5.2.1 Model geometry
The heat transfer analysis of the FSW and P-FSW process is performed using commercial software ABAQUS. The solution domain of the model is assumed as rectangular plate. The element of workpiece domain is meshed using eight-nodded brick element of type DCC3D8. The temperature is considered as single degree of freedom at each node with fine meshing in the weld zone. The size of the welding plate for the simulation is considered as same as experimental condition. The welded workpiece have dimensions 200 mm length and 200 mm width, while the thickness of the workpiece is 6 mm. In the present work, non-uniform meshes are used and shown in Fig. 5.1. The finer mesh is considered near and along the weld center line to capture high temperature gradient of the simulated results and the mesh size increases for rest of the zone in order to reduce the computational time. However, in case of dissimilar joint the solution domain is partition in three section and each section assigned different material properties. The weld zone is designed as functionally graded material. Other two sections are assigned with thermal properties of copper (advancing side) and aluminum (retreating side). In this case, the model geometry and type of mesh and size is similar to Fig. 5.1 except weld zone material property.
Figure 5.1: Finite element mesh for model geometry.
Results and Discussion
5.2.2 Calibration of numerical model
This solution of finite element based numerical model depends on the selection of the number of elements, number of time steps, number of non-linear iterations per time step and the time required for each non-linear iteration. Therefore, the computational time can be reduced by proper and optimum selection of these parameters. Also the accuracy of numerical model depends on assignment of proper material properties. The computed thermal cycles and weld zone isotherm of finite element heat transfer model are sensitive to the element size and the distribution of elements within the model geometry. The accuracy of the predicted result is directly proportional to element size: finer the mesh sizes higher the precision of the model.

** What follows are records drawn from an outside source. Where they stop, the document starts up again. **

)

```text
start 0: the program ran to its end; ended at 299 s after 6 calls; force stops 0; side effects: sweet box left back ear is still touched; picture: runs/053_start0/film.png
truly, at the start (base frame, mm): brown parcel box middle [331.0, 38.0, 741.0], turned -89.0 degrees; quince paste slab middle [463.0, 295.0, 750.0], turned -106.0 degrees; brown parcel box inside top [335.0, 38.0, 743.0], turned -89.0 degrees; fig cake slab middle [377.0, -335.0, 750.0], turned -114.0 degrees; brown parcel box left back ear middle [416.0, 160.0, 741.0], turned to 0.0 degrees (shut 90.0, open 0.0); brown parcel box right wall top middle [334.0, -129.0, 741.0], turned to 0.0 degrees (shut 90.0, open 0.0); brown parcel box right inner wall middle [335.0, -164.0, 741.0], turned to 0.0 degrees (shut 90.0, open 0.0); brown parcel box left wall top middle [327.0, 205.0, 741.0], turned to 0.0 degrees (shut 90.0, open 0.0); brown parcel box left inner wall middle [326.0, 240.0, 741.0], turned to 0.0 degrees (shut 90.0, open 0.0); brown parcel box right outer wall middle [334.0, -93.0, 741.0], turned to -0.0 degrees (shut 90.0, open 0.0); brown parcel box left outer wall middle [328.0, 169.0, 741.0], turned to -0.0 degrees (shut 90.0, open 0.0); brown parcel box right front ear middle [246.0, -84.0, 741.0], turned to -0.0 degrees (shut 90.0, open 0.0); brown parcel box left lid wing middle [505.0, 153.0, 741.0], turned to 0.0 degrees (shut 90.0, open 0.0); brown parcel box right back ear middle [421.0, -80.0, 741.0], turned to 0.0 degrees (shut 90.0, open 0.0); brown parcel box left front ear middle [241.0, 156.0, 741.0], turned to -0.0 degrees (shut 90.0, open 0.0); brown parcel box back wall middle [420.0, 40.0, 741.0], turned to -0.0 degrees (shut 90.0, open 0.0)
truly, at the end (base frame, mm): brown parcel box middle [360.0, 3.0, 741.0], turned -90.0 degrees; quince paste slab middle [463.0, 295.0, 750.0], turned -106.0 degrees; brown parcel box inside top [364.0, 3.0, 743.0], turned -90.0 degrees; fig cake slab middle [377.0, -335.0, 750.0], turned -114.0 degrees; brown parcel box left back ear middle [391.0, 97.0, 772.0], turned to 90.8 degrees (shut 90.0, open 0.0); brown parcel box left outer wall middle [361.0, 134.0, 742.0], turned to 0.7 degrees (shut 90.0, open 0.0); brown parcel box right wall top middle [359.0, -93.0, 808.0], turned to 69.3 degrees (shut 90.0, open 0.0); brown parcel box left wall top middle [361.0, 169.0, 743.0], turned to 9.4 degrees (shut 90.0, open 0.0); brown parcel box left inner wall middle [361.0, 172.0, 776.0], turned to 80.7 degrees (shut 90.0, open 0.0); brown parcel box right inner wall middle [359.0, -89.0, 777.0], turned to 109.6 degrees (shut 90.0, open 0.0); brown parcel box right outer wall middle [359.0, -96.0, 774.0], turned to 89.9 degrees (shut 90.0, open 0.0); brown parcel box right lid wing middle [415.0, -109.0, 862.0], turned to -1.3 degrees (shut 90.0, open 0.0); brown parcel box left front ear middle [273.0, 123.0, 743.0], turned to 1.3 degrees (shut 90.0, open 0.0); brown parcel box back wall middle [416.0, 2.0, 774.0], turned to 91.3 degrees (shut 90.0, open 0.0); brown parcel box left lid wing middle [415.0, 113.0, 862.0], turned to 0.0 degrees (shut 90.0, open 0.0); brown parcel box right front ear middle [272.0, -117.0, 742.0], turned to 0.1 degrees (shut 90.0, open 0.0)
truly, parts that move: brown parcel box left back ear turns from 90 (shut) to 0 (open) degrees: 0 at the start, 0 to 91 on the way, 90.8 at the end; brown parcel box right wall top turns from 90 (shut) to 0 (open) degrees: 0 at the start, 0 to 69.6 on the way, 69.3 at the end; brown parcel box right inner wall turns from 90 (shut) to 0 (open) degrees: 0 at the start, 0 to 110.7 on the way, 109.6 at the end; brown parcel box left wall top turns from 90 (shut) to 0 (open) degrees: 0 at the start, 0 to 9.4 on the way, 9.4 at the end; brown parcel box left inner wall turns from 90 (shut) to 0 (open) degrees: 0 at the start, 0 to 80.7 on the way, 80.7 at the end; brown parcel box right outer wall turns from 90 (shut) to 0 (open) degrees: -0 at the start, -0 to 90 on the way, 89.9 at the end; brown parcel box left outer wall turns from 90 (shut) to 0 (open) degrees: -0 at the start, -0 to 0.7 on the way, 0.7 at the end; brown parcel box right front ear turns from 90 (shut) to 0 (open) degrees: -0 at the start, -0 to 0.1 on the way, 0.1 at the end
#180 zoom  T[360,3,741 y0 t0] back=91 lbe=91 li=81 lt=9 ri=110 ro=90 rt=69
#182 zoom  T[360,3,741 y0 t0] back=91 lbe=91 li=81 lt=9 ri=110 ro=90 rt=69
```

In FSW, the plastic deformation of material is occurred at the tool-workpiece interface and creates a shear layer. It is assumed that total frictional heat generated in the whole FSW process is attributed solely in the shear layer thickness [313]. Therefore, to apply volumetric heat flux on boundary shear layer, the size of mesh should be finer than that of mesh in the weld zone. The typical estimate of boundary shear layer thickness is 0.25 mm [78, 314].

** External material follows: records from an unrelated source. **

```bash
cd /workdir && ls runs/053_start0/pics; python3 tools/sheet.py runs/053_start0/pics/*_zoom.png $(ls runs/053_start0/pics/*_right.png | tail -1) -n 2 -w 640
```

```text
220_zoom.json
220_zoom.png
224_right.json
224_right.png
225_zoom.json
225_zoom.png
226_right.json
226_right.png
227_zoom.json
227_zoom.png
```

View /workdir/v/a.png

To comply with this small size of boundary layer, it considerably increases the element number and consequently the computational time. Hence application of surface heat flux eliminates the complexity arises from the restriction of mesh size due to boundary shear layer thickness. Mesh sensitivity analysis is conducted to select a proper element size to accurately simulate the FSW process to minimize the computational cost. Figure 5.2 indicates that three different meshes are considered in the weld zone. The peak temperature obtained at a thermocouple point is estimated using these three types of meshes and is compared with the experimental value. Finite element model using coarse mesh was found to overestimate the experimental peak temperature at the thermocouple location by more than 12%. On the other hand, the peak temperatures predicted by using fine and very fine mesh are comparable with their experimental counterparts and a maximum difference around ~ 3 % is observed. No improvement in numerical result has observed from the use of fine mesh to very fine mesh. Therefore, fine mesh is used in all subsequent simulations.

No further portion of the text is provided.